Da bambina studia euritmia e teoria musicale, iniziando a comporre musica verso i sedici anni. Diplomatasi al Sarah Lawrence College di New York nel ’64 inizia a partecipare a happenings e spettacoli Off-Broadway. Siamo negli anni dell’era judsonina, della quale la Monk fa parte, anche se sviluppa in un’altra linea le indagini analitiche e geometriche del movimento tipiche di quel periodo. E’ comunque assimilabile a quel contesto il particolare atteggiamento creativo, volto alla ricerca di un nuovo modo di concepire la danza e l'azione teatrale. 
Va inoltre detto che l’oggetto quotidiano, introdotto nella performance, è usato in senso simbolico e metaforico. D’altra parte il contesto visivo e sonoro degli spettacoli trae spesso origine dalla “memoria”, fonte di elezione in cui recuperare il senso del gesto originario. Il danzatore si esprime attraverso una drammaturgia del corpo nella quale il testo praticamente scompare mentre la voce, intesa come movimento archetipo, viene usata come sonorità pura. 
Se le prime composizioni della Monk sono ancora circoscritte alla danza (si pensi a “Timestop” o “Break” del ’64), già con l’assolo “16 Millimeter Earrings” del ’66 la futura dimensione “espressiva” della teatralità dell’artista si preannuncia più chiaramente. Dal ’67 prende il via la creazione di opere complesse da presentare in spazi particolari, basti citare “Juice”, “cantata teatrale” del ’69 concepita per tre diverse situazioni: il Guggenheim Museum, il Minor Latham Playhouse al Barnard College, il loft della Monk. Intanto nel ’68 è stata fondata “The House”, la Compagnia di Meredith dedita all’approccio interdisciplinare allo spettacolo. 

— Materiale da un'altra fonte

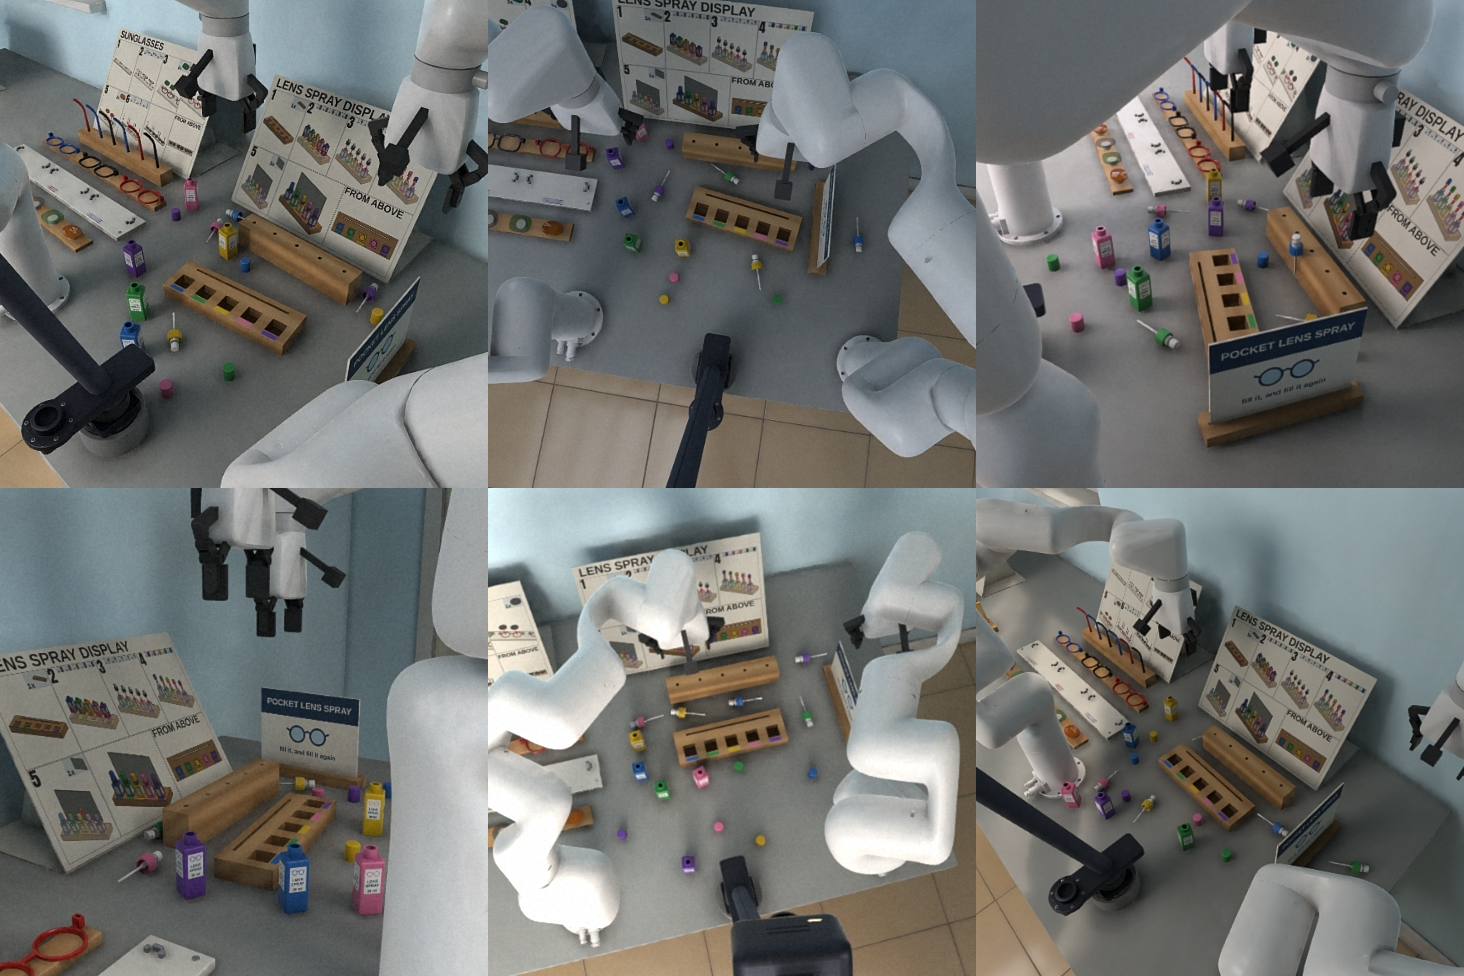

Sempre più interessata a sperimentazioni a largo spettro, la Monk crea nel ’73 “Education of a Girlchild”, percorso autobiografico della memoria, la cui versione finale, interpretata da un cast numeroso, appartiene alle cosiddette opere “epiche” dell’artista. Gli spettacoli acquistano via via una dimensione rituale estremamente significativa, definendosi in una teatralità multimediale sempre più completa: pensiamo al successivo “Quarry” del ’76, una delle migliori opere teatrali e musica della Monk. In questi anni le attività si sono moltiplicate: concerti, creazioni a livello operistico, come l’appena citata “Quarry”, produzione di dischi e film. Nel ’78 viene fondato il Meredith Monk and Vocal Ensemble. 
Tra i lavori più celebri dell’artista “Recent Ruins” (’79), “Specimen Days: a Civil War Opera” (’81) “Turtle Dreams” (’83) “The Games” (’83), il film “Book of Days” (’88), “Atlas: an Opera in Three Parts” (’91). 
A Rovereto la Monk presenta “Facing North”, un duetto nato nel ’90 in collaborazione con Robert Een, compositore, performer, cantante e violoncellista. Esploratori di paesaggi fuori dal tempo, i due personaggi agiscono in uno spazio innevato e irreale. I gesti sono minimi e semplici: si mettono e si tolgono guanti e cappelli, si fronteggiano con in bocca delle armoniche, cantano. “Facing North” rimanda alla dimensione essenziale ed intima di una vita ormai dispersa.